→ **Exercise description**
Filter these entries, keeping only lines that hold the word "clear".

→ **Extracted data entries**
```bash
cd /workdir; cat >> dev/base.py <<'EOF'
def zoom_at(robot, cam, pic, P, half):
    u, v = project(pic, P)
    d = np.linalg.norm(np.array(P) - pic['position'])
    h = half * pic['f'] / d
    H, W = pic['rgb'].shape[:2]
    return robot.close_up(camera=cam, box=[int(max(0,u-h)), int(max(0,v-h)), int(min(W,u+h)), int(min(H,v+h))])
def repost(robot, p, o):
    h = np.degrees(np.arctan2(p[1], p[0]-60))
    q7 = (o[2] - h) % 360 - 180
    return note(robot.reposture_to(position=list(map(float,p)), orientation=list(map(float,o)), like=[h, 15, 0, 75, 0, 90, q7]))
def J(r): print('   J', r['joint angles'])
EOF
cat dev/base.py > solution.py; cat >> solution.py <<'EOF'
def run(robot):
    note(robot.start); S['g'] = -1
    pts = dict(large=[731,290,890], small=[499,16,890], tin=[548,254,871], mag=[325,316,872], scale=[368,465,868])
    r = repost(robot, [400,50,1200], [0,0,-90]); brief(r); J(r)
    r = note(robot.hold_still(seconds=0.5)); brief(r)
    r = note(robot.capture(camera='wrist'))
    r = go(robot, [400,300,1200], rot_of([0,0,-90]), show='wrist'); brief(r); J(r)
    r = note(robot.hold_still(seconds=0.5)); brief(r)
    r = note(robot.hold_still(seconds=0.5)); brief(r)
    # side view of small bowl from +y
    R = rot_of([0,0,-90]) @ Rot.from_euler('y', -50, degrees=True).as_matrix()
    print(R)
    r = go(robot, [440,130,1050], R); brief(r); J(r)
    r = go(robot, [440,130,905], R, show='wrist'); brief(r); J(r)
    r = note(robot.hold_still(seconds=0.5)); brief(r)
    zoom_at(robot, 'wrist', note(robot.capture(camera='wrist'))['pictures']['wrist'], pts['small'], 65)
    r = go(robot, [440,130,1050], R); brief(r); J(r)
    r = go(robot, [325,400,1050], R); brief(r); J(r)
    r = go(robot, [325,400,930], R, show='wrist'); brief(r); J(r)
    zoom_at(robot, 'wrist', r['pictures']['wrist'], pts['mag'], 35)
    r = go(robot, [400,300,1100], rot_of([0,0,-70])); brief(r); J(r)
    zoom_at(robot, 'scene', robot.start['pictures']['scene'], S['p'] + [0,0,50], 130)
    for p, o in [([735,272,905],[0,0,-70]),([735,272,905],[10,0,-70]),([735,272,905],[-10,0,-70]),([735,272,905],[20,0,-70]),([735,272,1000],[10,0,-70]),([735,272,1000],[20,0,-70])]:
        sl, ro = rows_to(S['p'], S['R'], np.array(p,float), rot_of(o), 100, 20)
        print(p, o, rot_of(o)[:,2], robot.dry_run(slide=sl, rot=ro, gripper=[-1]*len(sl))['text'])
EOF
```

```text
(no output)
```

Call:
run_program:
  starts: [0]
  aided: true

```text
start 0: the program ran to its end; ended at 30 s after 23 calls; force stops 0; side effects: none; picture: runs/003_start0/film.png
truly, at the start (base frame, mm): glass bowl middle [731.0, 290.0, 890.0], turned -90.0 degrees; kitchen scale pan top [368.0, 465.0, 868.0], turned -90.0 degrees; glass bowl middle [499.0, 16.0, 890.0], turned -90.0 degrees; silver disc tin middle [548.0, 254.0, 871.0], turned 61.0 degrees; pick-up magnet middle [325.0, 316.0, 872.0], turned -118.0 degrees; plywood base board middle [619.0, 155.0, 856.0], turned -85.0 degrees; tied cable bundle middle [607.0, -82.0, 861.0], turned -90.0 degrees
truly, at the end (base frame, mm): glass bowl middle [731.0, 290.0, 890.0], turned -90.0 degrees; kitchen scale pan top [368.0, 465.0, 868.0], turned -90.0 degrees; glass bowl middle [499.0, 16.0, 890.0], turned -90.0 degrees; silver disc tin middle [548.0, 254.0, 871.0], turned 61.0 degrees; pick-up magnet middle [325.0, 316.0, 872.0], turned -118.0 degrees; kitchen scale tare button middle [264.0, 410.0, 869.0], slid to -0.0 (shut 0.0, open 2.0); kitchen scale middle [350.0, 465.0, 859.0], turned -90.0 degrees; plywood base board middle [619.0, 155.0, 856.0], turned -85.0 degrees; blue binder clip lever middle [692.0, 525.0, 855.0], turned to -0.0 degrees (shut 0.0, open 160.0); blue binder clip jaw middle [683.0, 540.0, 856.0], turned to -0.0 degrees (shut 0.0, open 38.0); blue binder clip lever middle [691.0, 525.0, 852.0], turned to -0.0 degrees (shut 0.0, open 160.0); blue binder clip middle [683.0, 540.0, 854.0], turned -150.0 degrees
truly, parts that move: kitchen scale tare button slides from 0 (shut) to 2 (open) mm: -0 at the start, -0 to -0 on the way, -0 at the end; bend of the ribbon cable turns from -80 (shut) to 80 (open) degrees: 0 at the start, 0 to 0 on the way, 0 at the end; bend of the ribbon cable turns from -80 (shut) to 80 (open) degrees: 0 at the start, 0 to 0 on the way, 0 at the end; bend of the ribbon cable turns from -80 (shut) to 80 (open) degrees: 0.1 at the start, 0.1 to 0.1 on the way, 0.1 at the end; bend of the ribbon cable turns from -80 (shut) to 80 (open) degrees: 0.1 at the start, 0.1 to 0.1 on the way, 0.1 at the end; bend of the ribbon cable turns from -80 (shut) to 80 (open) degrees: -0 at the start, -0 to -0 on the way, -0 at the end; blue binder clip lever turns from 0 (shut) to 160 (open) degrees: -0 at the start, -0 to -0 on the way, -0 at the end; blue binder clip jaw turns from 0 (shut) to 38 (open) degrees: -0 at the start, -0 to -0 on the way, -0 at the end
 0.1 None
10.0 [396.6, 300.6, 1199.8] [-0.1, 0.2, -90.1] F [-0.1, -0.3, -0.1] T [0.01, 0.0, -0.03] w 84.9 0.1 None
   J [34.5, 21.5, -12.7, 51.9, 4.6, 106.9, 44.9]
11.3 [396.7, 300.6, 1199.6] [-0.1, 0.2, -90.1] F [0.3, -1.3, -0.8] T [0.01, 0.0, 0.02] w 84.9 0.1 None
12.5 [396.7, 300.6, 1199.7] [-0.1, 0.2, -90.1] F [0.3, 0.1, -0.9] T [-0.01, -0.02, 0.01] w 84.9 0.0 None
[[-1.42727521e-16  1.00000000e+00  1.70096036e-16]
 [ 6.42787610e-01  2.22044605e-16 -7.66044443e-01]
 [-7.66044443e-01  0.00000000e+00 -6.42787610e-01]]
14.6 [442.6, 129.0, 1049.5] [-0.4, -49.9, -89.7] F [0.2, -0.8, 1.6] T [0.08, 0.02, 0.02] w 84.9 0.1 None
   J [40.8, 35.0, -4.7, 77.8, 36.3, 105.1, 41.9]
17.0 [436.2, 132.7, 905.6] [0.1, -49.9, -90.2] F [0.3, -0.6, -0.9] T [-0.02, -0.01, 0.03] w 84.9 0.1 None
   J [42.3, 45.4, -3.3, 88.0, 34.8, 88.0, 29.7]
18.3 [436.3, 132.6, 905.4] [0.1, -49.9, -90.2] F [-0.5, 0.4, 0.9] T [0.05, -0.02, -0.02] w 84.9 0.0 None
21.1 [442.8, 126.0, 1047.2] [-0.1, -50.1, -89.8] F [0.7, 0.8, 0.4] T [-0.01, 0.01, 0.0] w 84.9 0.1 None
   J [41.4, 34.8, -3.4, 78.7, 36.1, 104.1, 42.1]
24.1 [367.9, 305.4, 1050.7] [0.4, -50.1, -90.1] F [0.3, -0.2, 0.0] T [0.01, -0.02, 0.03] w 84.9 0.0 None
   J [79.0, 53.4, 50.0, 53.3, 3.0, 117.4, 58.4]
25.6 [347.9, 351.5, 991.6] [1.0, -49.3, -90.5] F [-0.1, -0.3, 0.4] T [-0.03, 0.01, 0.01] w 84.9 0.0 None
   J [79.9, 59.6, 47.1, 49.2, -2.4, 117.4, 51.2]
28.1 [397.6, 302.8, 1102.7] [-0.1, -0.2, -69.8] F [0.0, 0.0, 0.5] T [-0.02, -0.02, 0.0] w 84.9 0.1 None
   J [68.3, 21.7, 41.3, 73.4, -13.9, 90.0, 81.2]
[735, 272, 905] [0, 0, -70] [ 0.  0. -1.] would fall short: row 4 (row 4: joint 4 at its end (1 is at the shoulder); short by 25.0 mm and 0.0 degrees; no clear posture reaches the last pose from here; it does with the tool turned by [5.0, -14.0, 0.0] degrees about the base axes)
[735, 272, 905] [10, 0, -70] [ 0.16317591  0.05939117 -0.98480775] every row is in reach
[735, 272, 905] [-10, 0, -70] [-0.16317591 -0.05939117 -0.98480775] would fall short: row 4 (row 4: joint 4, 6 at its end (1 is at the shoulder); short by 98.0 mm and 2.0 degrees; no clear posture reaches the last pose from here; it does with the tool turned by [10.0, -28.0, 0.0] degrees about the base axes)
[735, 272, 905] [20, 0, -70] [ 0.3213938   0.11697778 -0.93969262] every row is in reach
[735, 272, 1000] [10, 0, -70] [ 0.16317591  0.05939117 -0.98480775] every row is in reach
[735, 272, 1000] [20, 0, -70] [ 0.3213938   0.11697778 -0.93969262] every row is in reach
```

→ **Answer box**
[735, 272, 905] [0, 0, -70] [ 0.  0. -1.] would fall short: row 4 (row 4: joint 4 at its end (1 is at the shoulder); short by 25.0 mm and 0.0 degrees; no clear posture reaches the last pose from here; it does with the tool turned by [5.0, -14.0, 0.0] degrees about the base axes)
[735, 272, 905] [-10, 0, -70] [-0.16317591 -0.05939117 -0.98480775] would fall short: row 4 (row 4: joint 4, 6 at its end (1 is at the shoulder); short by 98.0 mm and 2.0 degrees; no clear posture reaches the last pose from here; it does with the tool turned by [10.0, -28.0, 0.0] degrees about the base axes)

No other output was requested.